非常にダイナミックだ。躍動感に溢れている。空気がごっそり大移動している。

地球の、そして宇宙の広大さを感じさせる。

渦。

我々ちっぽけな人間様からすれば大いなる脅威だが(本当に脅威なのでくれぐれもご安全に!!)、地球から見ればちょっとした渦に過ぎない。

木星の渦。

木星の大赤斑なんか、地球2個はすっぽり入っちゃう。ジェット気流が吹き荒れているのにこの大きさ。スケールが違う。(急激に縮小してて21世紀中ごろには消滅しちゃうんじゃないか、って言われているけど。)

シャボン玉の渦

https://www.creativereview.co.uk/planet-tozer/

シャボン玉の表面を見ると、洗剤がクルクルっと渦巻いているのが見える。

蚤から見れば強大な力を持った渦だろう。僕たち人間様には指先でつついて割れるのにね。

どの視点で見るかによって見え方がまったく異なったものになる。

僕たちは人間という生物で、社会があって、地位があって、いつも何かに縛られてる。(少なくとも僕はね。)

その人間は何億といて、人間様が住んでいる地球は広大。死ぬまでに探索しきることができない、悔しいけど。

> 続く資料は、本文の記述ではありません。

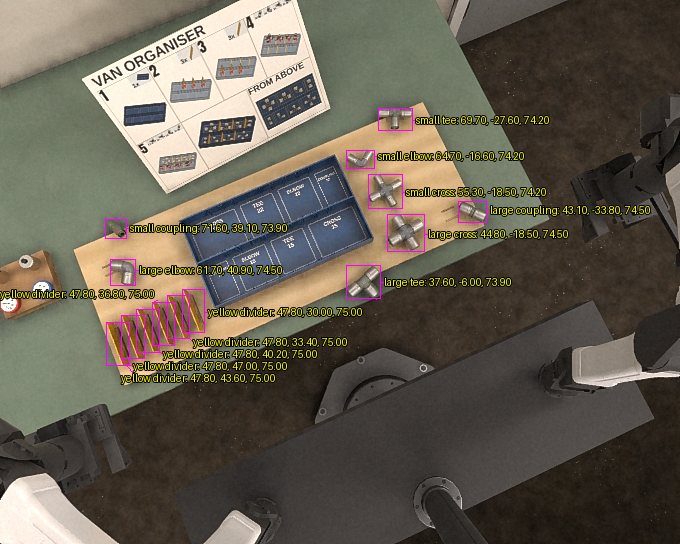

でもそのでっかい地球も太陽系を構成する惑星のひとつで、地球がすっぽり収まっちゃうジェット気流の渦を持った木星がいて、その木星の10倍の大きさの太陽がある。そんなでっかいでっかい太陽の直系の1500倍以上ある恒星が発見されているし、恒星は銀河の中のちっぽけな一つの星。

「だから何だよ」って飛んできそうだけども、別に何でもない、ただそれだけのこと。

 

そういうことに思いを馳せるといろいろと吹っ切れてチャレンジできる気がするよね。とはいえ目の前のちっぽけな悩みに振り回されながら生きていくんだろうけど、これまでのように。

 

何の話だっけ?

そうだ、台風が美しく見えたって話だった。

僕には台風が美しく見えたし、同時に木星の大赤斑とシャボン玉の渦が頭に浮かんだ。

蚤には僕らがどう映っているだろう。

人間様のスケールからしたらシャボン玉の表面は表“面”(2次元)だけど、蚤から見たら溺れる(高さ方向がある)液体で3次元となるよな。人間様から見りゃ糸はただの線(1次元)だけど蚤はその上を歩けるから2次元になるかな。小さく小さくミクロで見ていけば次元は上がるしマクロで見れば次元は下がるのでは、などと。

 

台風19号を見てそんなことを考えていたら朝になった。

最後に。

台風を美しいと思うなんざ、なんて不謹慎な野郎だ。と野次が今にも聞こえそうである。

でもそれは、「この包丁は美しい…」と眺めている人間に対して「包丁で刺し殺された人間もいるんやぞ、不謹慎な」と言っているようなものだろう?